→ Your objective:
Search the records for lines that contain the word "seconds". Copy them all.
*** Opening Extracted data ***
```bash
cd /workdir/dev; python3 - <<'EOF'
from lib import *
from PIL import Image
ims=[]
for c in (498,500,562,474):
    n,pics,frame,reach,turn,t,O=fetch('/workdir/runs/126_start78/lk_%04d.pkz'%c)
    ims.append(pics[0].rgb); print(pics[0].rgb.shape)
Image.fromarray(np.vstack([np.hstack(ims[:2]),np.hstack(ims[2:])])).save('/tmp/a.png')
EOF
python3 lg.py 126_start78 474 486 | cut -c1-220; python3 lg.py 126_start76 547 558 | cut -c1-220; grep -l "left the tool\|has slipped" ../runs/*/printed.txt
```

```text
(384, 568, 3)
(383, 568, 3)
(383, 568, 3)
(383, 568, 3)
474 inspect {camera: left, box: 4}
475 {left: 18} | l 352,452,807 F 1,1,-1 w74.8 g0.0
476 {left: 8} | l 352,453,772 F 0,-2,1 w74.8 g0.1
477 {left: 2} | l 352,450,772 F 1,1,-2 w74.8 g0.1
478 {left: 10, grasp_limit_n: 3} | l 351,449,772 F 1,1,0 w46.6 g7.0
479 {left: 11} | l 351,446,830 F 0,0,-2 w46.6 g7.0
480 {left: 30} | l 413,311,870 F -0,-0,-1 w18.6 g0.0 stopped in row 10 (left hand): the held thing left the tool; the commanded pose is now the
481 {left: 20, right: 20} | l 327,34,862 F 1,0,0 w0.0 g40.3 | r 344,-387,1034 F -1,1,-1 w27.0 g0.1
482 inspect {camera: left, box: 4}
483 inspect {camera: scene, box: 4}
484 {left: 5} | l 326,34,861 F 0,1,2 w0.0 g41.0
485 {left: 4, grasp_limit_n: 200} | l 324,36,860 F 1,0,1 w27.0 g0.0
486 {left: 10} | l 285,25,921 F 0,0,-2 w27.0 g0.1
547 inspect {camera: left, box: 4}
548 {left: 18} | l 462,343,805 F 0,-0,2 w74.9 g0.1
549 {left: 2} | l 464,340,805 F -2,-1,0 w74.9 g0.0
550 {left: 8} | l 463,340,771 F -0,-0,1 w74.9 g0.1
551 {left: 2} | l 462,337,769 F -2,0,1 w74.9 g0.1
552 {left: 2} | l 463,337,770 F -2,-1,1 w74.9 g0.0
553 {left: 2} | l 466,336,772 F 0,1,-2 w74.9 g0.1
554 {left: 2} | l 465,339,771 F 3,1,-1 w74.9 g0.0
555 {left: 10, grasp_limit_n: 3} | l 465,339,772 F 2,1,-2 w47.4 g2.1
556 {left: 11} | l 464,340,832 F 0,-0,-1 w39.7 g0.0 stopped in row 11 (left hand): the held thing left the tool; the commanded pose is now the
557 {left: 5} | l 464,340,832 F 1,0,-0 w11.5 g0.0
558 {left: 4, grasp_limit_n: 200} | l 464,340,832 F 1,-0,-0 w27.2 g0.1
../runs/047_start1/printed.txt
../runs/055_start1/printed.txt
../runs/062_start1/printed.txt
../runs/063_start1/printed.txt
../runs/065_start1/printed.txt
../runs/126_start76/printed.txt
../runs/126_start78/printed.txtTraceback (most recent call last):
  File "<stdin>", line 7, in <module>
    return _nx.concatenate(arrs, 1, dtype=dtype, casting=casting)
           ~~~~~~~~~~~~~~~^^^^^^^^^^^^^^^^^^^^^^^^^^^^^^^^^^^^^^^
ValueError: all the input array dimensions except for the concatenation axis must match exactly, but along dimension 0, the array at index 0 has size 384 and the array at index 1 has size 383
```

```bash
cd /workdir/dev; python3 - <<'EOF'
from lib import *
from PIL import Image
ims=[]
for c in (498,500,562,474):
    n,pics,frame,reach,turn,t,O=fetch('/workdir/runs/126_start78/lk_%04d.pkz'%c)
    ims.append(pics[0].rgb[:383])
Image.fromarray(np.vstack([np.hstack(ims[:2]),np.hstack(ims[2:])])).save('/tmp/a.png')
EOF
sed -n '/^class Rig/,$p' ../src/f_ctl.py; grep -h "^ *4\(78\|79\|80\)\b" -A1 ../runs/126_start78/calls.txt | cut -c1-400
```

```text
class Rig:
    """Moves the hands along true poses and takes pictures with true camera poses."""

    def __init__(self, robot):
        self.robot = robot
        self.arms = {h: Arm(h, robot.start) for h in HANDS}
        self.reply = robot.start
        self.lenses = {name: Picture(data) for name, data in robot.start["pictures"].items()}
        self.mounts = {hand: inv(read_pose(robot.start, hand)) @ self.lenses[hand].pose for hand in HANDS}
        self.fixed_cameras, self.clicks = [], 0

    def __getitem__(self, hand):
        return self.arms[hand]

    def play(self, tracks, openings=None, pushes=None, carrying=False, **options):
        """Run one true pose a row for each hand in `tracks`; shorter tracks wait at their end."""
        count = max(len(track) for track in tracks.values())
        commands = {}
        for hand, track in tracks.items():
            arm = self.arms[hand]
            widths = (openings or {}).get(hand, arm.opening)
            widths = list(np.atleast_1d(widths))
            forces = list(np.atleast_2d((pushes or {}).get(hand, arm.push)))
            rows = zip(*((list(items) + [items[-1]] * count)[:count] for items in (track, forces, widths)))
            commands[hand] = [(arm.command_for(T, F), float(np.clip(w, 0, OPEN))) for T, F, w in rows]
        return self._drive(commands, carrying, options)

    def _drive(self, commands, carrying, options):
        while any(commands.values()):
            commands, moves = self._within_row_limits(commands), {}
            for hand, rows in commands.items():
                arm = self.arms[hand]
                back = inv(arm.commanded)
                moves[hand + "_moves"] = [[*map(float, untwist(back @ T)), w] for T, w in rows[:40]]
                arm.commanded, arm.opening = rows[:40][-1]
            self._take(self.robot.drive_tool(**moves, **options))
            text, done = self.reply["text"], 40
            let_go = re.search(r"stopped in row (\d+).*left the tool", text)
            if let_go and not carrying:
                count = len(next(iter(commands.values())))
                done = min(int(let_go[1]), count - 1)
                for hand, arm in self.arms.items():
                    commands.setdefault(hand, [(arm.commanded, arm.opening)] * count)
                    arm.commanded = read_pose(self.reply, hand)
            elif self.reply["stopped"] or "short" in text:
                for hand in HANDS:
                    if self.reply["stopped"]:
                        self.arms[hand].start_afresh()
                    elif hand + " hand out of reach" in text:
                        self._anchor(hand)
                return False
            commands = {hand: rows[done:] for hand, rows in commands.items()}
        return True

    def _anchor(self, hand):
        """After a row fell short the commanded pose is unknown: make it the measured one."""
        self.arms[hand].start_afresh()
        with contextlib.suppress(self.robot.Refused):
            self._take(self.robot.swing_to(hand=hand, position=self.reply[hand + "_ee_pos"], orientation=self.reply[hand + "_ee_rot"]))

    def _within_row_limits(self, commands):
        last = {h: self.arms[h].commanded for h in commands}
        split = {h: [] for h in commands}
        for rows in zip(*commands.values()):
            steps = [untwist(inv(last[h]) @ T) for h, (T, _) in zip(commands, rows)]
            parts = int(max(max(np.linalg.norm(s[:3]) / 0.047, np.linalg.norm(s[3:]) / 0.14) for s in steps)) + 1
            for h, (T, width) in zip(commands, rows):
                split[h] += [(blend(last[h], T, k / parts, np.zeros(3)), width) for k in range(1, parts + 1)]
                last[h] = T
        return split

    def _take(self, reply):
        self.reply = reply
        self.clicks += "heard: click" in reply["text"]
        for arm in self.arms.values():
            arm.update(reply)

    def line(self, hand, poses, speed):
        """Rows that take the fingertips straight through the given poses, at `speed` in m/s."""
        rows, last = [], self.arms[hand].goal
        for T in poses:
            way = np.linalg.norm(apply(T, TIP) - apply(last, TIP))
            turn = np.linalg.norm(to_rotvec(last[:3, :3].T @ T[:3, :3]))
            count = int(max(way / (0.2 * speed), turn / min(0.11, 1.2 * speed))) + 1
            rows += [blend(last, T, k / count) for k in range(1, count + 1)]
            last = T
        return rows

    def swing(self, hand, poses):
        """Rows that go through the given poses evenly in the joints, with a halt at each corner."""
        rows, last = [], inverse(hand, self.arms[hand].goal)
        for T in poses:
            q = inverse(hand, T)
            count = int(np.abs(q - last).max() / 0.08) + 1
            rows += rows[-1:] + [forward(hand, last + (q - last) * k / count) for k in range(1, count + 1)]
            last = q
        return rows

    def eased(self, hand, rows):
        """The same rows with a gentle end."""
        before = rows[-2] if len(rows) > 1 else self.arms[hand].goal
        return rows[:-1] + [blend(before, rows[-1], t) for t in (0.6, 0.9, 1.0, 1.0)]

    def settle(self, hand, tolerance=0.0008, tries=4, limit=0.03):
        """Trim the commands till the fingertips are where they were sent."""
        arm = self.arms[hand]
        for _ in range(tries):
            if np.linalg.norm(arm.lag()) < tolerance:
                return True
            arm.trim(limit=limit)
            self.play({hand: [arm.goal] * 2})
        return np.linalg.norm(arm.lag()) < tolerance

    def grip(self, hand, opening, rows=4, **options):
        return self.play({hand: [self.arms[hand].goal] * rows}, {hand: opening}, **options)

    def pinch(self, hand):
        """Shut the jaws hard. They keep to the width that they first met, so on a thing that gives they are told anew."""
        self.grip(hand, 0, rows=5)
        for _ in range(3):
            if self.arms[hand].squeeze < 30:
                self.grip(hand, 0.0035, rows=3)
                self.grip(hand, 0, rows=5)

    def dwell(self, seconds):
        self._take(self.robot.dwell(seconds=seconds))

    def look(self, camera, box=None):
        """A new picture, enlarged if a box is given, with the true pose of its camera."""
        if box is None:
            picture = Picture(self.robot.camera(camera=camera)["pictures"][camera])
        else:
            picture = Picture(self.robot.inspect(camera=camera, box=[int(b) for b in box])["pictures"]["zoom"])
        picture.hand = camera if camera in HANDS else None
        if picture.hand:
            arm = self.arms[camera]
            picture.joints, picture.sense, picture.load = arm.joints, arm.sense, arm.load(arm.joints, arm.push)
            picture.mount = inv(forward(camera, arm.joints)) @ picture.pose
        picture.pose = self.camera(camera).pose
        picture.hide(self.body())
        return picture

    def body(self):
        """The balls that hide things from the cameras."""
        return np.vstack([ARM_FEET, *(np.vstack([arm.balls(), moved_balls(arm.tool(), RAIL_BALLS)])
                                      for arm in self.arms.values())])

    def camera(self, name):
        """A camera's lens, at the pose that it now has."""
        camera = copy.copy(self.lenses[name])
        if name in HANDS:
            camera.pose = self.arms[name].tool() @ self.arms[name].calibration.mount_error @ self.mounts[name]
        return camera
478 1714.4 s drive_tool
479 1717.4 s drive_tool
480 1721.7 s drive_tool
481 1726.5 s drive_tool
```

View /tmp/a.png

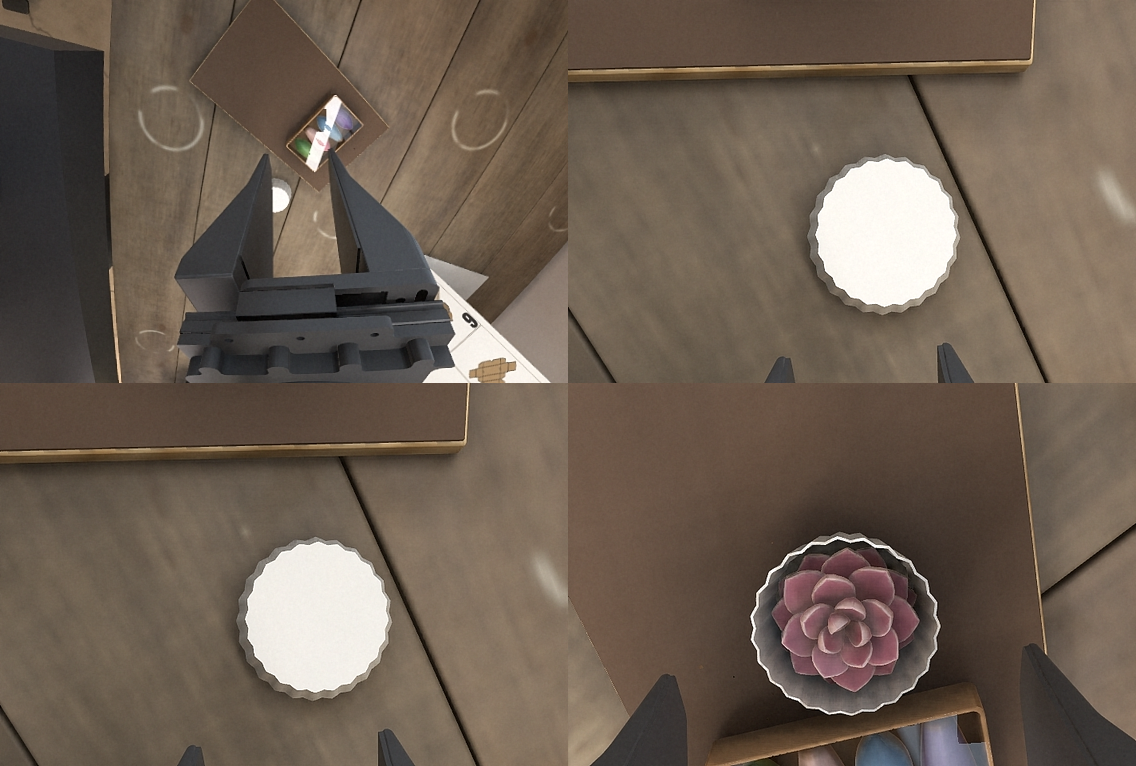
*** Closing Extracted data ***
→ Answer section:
    def dwell(self, seconds):
        self._take(self.robot.dwell(seconds=seconds))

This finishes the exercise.